Annie Elledge, a graduate student in the geography department, has been interested in fat studies — an interdisciplinary field that unpacks how fatness is portrayed from social, cultural, historical, and political perspectives — for a long time. While working with her advisor, Betsy Olson, to find a thesis topic, she stumbled upon an article that mentioned the Durham nickname and was immediately curious. To learn more about the city’s diet industry, she spent the summer of 2021 working with librarians Sarah Carrier, Renée Bosman, Taylor de Klerk, and Sarah Morris at Wilson Special Collections Library to uncover its origins.
“They were instrumental in helping me figure out what a project like this could look like because I was so new to archival work and didn’t know where to start,” Elledge says. “They make these Google docs that literally have so many links. Oh, here’s a book, here’s a special collection thing. Just all these resources — more than you could ever imagine. And they talk you through your project.”

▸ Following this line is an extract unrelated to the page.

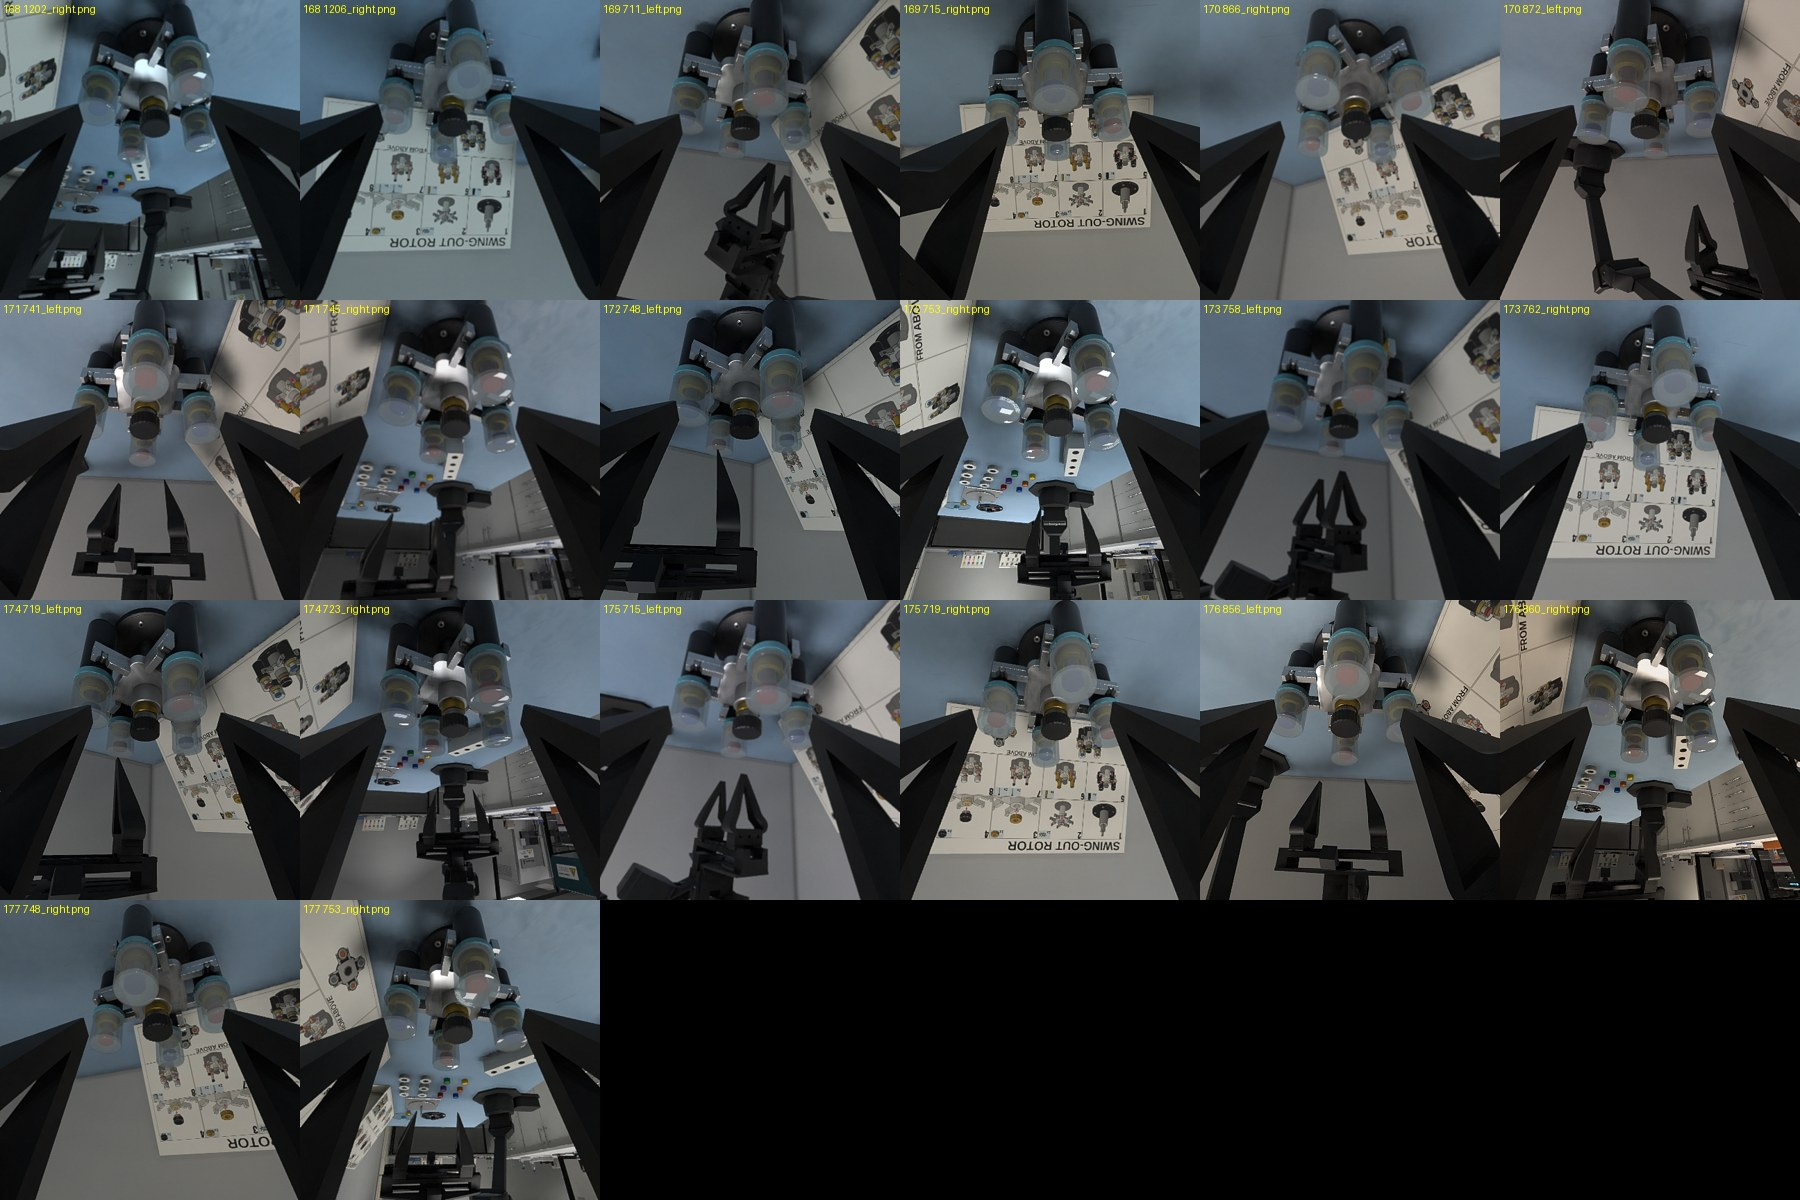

One of those resources was decades of Durham city directories, these giant brown tomes filled with names and addresses of local businesses. Elledge dug through multiple editions, looking for terms like “reducing salons,” “health spas,” and “health organizations” — what weight-loss facilities used to be called. She compiled that information into a list and used online archives, like the North Carolina Digital Collections and NewsBank, to learn how locals felt about the weight-loss industry at that time.
Today, Elledge has a well-established master’s thesis: the history of Durham’s diet and weight-loss industry from the 1930s to 1980s. She strives to understand how the city and the fat body get produced through anti-fatness and where that happens in the city, from weight loss facilities to diet clinics to restaurants.
“The librarians really go out of their way to help people find information,” Elledge says. “And if they can’t find you the exact answer, they’ll find you as much context as possible to help you figure out your project. They provide this safe space to help you feel comfortable and give you everything you need to do that work.”